Lo que hacen estos oportunistas es culpar a los dirigentes políticos del reformismo y del oportunismo, a sus organizaciones, a sus traiciones… a sus antepasados, por cierto, pues ellos vienen de ahí. Y nos dicen que las masas son buenas y puras, que es que fueron engañadas, mal dirigidas. Que la historia no la escriben las masas, sino los hérores y villanos, Y la verdad es que no. La verdad es que esos políticos, esos partidos, esos sindicatos fueron los instrumentos de esa clase obrera, de esa aristocracia obrera en concreto -que seducía al resto de la clase. Que no admitió y no hubiera admitido otra cosa que el reformismo, que esa clase obrera enmascaró su traición a sus mayores y a la conciencia de clase mediante la visceralidad de su anticomunismo tan característicos del viejo PSOE y ahora de Podemos. Fue la clase, la masa, la que impuso esa política, esos dirigentes, la que aupó y ungió a los traidores y expulsó con ignominia a los luchadores sinceros. Esa fue la historia, los hechos. Fueron ellos, la clase obrera, la que se empeñó en que los grandes sindicatos de clase llegaran a ser lo que hoy son. No apoyaban, no admitían, se volvían en contra, allá por la transición, contra los que defendían el sindicalismo de clase… La clase obrera cometió no sólo un acto de villanía, sino un tremendo error -como clase, claro: individualmente, estos se pegaron una buena vida, a costa de sus sucesores y de la clase- y debe reconocerlo y aprender de ello. Y ante todo debe superarlo, pero, ¿cómo lo va a hacer si empezamos por negarlo?

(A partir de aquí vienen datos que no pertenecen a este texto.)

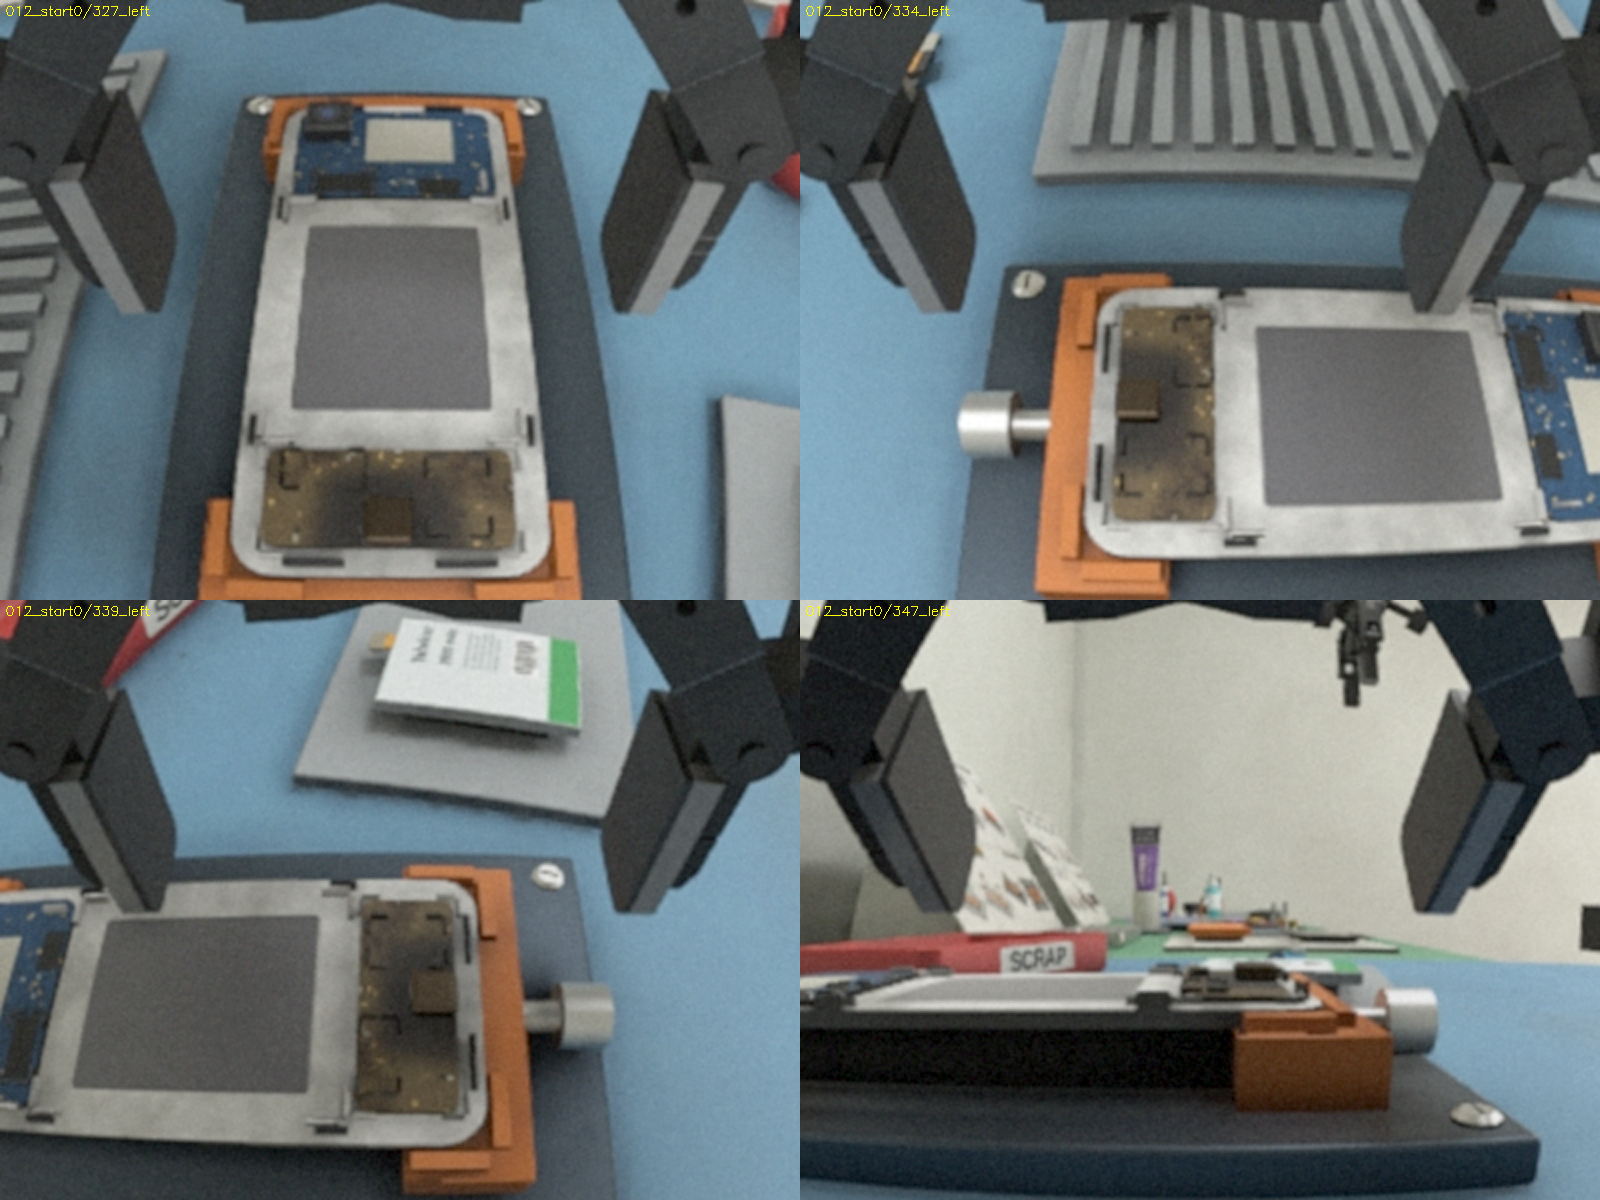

Pero en fin… No es más que oportunismo… Ellos quieren ganarse a la clase obrera, dicen. Por lo tanto, tienen que adularles el oído. No deben señalar a la clase obrera aquello de lo que es culpable, deben buscar chivos expiatorios… No se puede decir la verdad… Bien, pues por ese camino de mierda no se va a llegar a ninguna parte…

Y esos sectores asalariados de la pequeña burguesía, esos intelectuales, esos profesionales, no son nuestro enemigo de clase, pandilla de gilipollas, sino nuestros aliados naturales, tanto para hacer la revolución como para construir el socialismo. Pero vamos a ver: ¿pensáis que se va a construir el socialismo sin científicos, sin ingenieros, sin médicos, sin filósofos, sin artistas, sin expertos en derecho y en administración…? No habéis pensado en lo que supone la evolución de todas las capas trabajadoras en una clase única en el socialismo, y que su trabajo irá teniendo que ver cada vez más con el trabajo de esas clases medias de ahora que con  el de la actual clase obrera, ocupaciones que tenderán a desaparecer una vez superados los obstáculos insalvables que el capitalismo opone a la automatización del trabajo rutinario -ese cuya realización no “enriquece la personalidad” y sólo se hace porque no queda otra-, etc… Bah, vosotros no habéis pensado en nada, sólo os preocupáis en si hacéis unas horas extra para ver si ahorráis para compraros un apartamento en la playa… ¡patéticos gilipollas, traidores, que ni siquiera os habéis dado cuenta aún de que esto se hunde!

Lo paradójico de estos oportunistas, que arman mucho escándalo reclamándose del marxismo, es que se ciscan en el marxismo al decirnos que la historia no la hacen ni los pueblos ni las clases sociales, sino los grandes hombres, los héroes y villanos individuales, mientas que los pueblos y las clases no son más que instrumentos pasivos en sus manos. Obviamente, quieren ocultar el carácter de clase de su discurso.